According to the U.S. Bureau of Labor Statistics, employment of medical and health services managers is expected to grow 28% through 2032. But, employers are looking for candidates with a strong foundation to fill these open roles. Healthcare organizations seek professionals with top leadership, management and business intelligence skills.
If you want to enhance your career and move into a health service manager role, then pursuing a Master of Business Administration (MBA) degree can help. Graduates who earn an online MBA with a Healthcare Administration Concentration from Eastern Washington University (EWU) are equipped with in-demand skills and expertise to strategically improve healthcare operations and outcomes as healthcare administrators.
What is Business Intelligence?
As organizations continue to look toward data collection and analysis, their leaders can use information strategically to drive business decisions. One critical way healthcare leaders look at data is through the lens of business intelligence.
According to G2, business intelligence in healthcare “focuses on extracting meaningful information from various data sources, including electronic health records, financial systems, operational databases, and external datasets.” Unlike business analytics, which analyzes the relationships in data to determine the likelihood of future outcomes, business intelligence uncovers patterns from historical and present data.
Healthcare professionals can reference this past and current information strategically to replicate what works or drive change for what isn’t working.
How Do Healthcare Administration Use Information Strategically?
Although healthcare administrator responsibilities differ entirely from physician or nurse responsibilities, their behind-the-scenes work impacts patient care just as much. To make large-scale decisions, these professionals use business intelligence. Below are three real-life examples of how healthcare administrators use business intelligence in their organization:
- Coordinate staff schedules: Developing work schedules for physicians, nurses and staff is the responsibility of healthcare administrators. Business intelligence tells you when your facility is busiest, which allows you to increase or decrease employees on specific days and shifts to help mitigate employee stress and create a better work-life balance.
- Financial management: Healthcare administrators manage facility finances, including monitoring budgets and spending.

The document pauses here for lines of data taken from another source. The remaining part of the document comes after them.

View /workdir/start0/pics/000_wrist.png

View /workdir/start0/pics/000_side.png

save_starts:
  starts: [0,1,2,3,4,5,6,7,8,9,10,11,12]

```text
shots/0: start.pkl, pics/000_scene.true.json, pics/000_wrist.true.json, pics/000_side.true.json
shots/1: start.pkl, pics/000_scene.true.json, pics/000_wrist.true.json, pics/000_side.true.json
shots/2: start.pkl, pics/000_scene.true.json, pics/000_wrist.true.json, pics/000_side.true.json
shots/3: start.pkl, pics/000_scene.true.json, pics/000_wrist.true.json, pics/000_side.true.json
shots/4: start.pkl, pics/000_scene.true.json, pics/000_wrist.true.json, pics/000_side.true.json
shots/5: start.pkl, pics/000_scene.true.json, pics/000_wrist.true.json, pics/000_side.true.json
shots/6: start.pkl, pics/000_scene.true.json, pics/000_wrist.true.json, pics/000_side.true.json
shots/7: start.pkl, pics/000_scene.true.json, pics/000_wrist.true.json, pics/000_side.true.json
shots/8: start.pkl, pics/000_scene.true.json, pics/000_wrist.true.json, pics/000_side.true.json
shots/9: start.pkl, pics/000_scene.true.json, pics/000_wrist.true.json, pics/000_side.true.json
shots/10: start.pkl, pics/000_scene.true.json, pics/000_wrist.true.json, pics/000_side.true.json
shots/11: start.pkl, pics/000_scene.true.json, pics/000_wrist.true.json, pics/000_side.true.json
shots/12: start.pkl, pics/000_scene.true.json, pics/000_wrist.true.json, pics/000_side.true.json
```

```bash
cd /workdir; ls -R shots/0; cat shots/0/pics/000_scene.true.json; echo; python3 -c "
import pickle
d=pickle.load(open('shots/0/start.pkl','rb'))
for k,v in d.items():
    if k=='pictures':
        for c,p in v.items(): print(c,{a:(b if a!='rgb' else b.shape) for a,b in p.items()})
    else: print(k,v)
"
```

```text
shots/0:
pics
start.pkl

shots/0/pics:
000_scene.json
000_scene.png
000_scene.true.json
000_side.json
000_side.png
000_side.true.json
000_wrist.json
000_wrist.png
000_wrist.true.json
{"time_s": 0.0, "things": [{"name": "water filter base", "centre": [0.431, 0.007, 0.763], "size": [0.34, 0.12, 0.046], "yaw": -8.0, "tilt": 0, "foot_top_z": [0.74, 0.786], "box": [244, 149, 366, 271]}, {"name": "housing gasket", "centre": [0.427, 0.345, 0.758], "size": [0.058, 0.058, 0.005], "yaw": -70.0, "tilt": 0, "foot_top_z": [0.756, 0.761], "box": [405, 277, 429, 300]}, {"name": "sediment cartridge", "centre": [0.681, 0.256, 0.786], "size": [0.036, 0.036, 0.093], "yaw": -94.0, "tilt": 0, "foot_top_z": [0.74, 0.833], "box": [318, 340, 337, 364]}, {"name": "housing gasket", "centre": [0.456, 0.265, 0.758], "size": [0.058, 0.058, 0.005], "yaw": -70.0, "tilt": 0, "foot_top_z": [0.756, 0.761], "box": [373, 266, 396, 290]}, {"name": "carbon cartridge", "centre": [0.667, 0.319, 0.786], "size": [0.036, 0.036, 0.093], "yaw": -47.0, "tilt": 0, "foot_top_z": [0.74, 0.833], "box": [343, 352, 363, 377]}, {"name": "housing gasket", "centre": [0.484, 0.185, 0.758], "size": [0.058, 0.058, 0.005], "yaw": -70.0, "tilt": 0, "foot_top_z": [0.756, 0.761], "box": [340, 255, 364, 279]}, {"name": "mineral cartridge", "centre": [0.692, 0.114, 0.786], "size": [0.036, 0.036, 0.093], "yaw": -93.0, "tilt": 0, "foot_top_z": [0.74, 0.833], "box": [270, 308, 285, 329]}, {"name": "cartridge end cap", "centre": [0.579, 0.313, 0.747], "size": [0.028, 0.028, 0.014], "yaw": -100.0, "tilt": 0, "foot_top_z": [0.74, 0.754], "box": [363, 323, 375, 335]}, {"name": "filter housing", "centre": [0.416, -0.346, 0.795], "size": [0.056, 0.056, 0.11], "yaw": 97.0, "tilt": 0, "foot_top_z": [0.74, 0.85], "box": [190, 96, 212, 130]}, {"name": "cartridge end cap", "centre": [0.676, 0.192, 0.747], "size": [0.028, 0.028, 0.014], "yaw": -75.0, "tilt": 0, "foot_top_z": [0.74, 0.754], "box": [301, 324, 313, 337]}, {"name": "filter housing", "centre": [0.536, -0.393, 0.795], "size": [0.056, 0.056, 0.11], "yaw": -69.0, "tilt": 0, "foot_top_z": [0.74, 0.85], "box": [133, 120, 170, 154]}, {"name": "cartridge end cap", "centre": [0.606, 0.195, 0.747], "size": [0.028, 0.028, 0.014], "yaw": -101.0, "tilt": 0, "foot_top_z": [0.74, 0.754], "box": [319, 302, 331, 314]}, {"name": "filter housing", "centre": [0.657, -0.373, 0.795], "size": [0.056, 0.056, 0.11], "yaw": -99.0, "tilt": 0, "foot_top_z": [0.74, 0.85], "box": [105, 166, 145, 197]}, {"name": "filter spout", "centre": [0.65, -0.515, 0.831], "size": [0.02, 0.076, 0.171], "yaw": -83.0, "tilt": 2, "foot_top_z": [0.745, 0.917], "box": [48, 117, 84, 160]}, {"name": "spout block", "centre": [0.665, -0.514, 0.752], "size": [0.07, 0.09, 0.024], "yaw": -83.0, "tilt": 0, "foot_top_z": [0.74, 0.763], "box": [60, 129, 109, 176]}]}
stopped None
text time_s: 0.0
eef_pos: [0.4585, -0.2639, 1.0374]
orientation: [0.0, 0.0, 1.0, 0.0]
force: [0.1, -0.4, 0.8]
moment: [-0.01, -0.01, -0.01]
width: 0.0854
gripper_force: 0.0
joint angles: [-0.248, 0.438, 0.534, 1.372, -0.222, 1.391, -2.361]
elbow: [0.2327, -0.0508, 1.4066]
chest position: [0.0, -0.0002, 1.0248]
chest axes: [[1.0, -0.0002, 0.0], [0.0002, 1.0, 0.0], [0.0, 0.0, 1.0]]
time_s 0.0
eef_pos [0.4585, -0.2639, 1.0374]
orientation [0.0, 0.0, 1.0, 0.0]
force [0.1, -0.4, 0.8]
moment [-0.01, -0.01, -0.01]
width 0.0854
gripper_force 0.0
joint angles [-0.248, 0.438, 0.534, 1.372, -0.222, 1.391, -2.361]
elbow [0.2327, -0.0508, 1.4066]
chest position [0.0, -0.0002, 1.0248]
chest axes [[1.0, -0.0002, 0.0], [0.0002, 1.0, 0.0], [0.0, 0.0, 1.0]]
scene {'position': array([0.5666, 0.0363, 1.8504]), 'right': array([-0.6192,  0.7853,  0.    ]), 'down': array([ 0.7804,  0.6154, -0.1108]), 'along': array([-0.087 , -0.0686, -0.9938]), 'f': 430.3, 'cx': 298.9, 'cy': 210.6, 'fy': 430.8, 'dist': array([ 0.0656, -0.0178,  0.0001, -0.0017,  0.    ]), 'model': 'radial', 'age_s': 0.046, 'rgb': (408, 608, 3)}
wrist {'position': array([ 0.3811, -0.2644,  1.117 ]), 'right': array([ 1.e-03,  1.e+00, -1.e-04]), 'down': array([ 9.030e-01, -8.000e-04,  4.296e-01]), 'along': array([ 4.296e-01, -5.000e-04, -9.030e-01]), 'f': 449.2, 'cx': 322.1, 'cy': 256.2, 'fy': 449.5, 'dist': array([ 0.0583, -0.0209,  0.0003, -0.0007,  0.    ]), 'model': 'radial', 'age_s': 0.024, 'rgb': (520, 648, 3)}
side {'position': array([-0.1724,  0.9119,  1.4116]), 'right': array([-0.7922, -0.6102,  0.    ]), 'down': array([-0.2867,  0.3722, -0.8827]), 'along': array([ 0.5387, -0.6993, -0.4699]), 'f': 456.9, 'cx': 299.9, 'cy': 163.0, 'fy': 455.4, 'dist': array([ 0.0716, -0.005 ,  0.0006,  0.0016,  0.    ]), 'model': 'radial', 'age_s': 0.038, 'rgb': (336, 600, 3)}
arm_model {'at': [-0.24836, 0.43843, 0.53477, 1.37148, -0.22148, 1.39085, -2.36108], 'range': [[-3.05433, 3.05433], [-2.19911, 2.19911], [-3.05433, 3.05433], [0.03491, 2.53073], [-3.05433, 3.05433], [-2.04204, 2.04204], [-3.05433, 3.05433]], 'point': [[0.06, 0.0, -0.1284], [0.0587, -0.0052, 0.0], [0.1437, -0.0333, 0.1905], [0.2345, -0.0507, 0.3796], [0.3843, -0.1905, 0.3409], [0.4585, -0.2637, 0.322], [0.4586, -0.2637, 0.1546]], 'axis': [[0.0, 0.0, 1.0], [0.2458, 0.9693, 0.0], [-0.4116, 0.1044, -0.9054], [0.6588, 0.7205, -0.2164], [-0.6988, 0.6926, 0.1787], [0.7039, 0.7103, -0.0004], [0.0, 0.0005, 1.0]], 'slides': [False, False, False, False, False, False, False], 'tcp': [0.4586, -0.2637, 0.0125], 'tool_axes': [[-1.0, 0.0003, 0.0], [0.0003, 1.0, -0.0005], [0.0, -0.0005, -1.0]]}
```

Business intelligence can track past finances and spending to better allocate funds or keep them the same.
- Ensure quality of patient care: The level of care provided to patients is always top of mind for healthcare administrators. Business intelligence can help provide enhanced care by tracking patient medical data such as heart rate, blood pressure and sugar levels. Storing this information in a centralized place allows for quick decision-making if a patient’s treatment needs collaboration across multiple departments.
If you want to pursue a leadership role in healthcare, then now is the time to leverage business intelligence. Organizations need professionals who understand data and can use it to effectively run a business.
Leverage Business Intelligence in Healthcare at EWU
Using business intelligence in your healthcare organization provides enhanced patient care, easier financial planning, quicker decision-making and optimized operations. EWU’s online MBA with a Healthcare Administration Concentration program provides the foundational knowledge of business intelligence needed to help your organization thrive.
This program offers a Business Intelligence in Health Systems course that examines how information acts as a resource supporting a health system’s operations and requirements, such as “regulatory, legal, risk and environmental requirements.” Students also review how business intelligence is implemented in current health systems implementation and how this affects management and finance decisions.